Como o trabalho saiu da sela e chegou ao design e à moda?
A mudança ocorreu sem abandonar a base sertaneja. Segundo a UFC, Espedito passou a incorporar tingimentos, arabescos, novos moldes e cores ao couro, ampliando a produção para calçados, bolsas, vestuário e mobiliário. A instituição aponta os arabescos como uma marca importante de sua linguagem visual.
Esse repertório aproximou o artesão do universo do design e da moda. A mostra dos 80 anos reservou um núcleo justamente para essas interfaces, mostrando como um ofício ligado à sela e à proteção do vaqueiro passou a circular também em ambientes de criação contemporânea.
Alguns elementos ajudam a mostrar essa transformação:
Como a tradição atravessou gerações da família?
Segundo registros do Sesc Ceará, o conhecimento ligado ao couro atravessa cinco gerações da família de Espedito. A Secretaria de Cultura de Nova Olinda também informa que o mestre decidiu ensinar o ofício aos irmãos, depois aos filhos e, mais recentemente, aos netos.
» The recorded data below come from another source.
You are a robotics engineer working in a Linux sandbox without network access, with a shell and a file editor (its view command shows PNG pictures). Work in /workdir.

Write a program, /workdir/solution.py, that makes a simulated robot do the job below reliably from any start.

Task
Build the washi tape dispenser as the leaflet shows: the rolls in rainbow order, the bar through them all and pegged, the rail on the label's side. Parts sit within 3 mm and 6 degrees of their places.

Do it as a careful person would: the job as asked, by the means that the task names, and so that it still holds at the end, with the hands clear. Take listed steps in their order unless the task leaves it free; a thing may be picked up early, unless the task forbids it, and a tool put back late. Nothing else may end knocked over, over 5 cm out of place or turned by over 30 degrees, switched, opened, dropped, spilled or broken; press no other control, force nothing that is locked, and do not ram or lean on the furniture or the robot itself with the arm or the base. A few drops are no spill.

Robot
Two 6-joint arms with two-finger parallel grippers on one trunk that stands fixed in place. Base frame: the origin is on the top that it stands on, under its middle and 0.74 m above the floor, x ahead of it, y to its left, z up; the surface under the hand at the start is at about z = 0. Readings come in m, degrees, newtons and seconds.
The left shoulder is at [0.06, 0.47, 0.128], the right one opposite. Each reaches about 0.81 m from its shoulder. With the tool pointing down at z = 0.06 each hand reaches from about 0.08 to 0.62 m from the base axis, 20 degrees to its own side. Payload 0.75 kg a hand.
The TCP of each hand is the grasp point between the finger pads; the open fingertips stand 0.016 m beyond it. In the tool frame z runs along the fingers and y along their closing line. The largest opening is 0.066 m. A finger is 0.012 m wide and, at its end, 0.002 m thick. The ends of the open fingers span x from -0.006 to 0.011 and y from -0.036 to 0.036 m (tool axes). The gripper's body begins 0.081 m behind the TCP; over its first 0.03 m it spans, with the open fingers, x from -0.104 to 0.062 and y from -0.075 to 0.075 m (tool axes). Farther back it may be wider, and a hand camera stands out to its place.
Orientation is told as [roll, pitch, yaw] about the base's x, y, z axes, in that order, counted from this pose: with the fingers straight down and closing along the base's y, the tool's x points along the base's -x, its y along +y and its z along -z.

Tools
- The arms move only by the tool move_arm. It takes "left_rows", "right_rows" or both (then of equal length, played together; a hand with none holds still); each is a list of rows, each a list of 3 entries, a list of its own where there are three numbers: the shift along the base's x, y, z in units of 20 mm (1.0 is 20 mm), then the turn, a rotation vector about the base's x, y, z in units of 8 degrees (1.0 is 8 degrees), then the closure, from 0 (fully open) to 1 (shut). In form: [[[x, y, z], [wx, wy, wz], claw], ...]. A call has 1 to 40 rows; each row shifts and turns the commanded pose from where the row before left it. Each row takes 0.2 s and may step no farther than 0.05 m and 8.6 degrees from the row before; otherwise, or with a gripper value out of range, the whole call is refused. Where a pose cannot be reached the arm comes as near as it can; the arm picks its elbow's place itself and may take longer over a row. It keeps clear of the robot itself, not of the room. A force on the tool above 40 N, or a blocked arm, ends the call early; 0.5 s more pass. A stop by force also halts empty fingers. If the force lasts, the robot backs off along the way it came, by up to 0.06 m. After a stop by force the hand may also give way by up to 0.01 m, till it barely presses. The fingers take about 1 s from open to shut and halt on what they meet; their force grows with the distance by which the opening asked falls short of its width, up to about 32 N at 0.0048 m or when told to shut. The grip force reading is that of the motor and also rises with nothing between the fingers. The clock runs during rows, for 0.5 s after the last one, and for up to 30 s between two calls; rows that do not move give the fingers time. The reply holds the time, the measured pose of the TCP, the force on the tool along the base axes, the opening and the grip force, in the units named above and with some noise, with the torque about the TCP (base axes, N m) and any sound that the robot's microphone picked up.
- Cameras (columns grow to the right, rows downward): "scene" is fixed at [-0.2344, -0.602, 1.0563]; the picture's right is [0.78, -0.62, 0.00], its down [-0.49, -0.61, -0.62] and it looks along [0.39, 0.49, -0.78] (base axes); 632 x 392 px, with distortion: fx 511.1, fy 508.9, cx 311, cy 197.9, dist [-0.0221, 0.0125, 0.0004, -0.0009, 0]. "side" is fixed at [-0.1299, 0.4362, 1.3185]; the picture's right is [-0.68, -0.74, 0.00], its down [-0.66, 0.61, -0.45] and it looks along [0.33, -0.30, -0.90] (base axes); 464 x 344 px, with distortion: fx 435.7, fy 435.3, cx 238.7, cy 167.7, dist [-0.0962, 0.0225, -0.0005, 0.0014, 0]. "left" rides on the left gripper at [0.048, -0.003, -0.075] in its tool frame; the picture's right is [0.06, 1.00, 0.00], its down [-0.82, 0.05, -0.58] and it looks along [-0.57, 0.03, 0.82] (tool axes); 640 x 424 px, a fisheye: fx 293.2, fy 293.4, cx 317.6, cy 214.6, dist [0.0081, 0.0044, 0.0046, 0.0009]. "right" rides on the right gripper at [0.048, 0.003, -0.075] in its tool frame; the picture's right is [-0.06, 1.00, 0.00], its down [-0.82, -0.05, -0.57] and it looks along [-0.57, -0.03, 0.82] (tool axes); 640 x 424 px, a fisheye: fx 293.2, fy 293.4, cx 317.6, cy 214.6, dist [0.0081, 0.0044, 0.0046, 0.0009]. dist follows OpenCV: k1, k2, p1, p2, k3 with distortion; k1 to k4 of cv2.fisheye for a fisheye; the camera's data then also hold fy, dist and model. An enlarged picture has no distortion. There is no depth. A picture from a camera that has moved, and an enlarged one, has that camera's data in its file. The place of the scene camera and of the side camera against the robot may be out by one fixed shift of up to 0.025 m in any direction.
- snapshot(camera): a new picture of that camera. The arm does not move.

A oficina tornou-se também um espaço de transmissão de saber. A tradição permaneceu em uso, adaptada por novas gerações e tratada não como uma lembrança parada no tempo, mas como parte de uma cultura viva.
Essa passagem entre gerações pode ser resumida assim:
Qual é o papel de Nova Olinda na história de Espedito Seleiro?
Nova Olinda não aparece apenas como endereço da oficina. Segundo o Sesc Ceará, a trajetória de Espedito se confunde com a história do município e do Cariri, onde sua memória permanece preservada no Museu do Ciclo do Couro.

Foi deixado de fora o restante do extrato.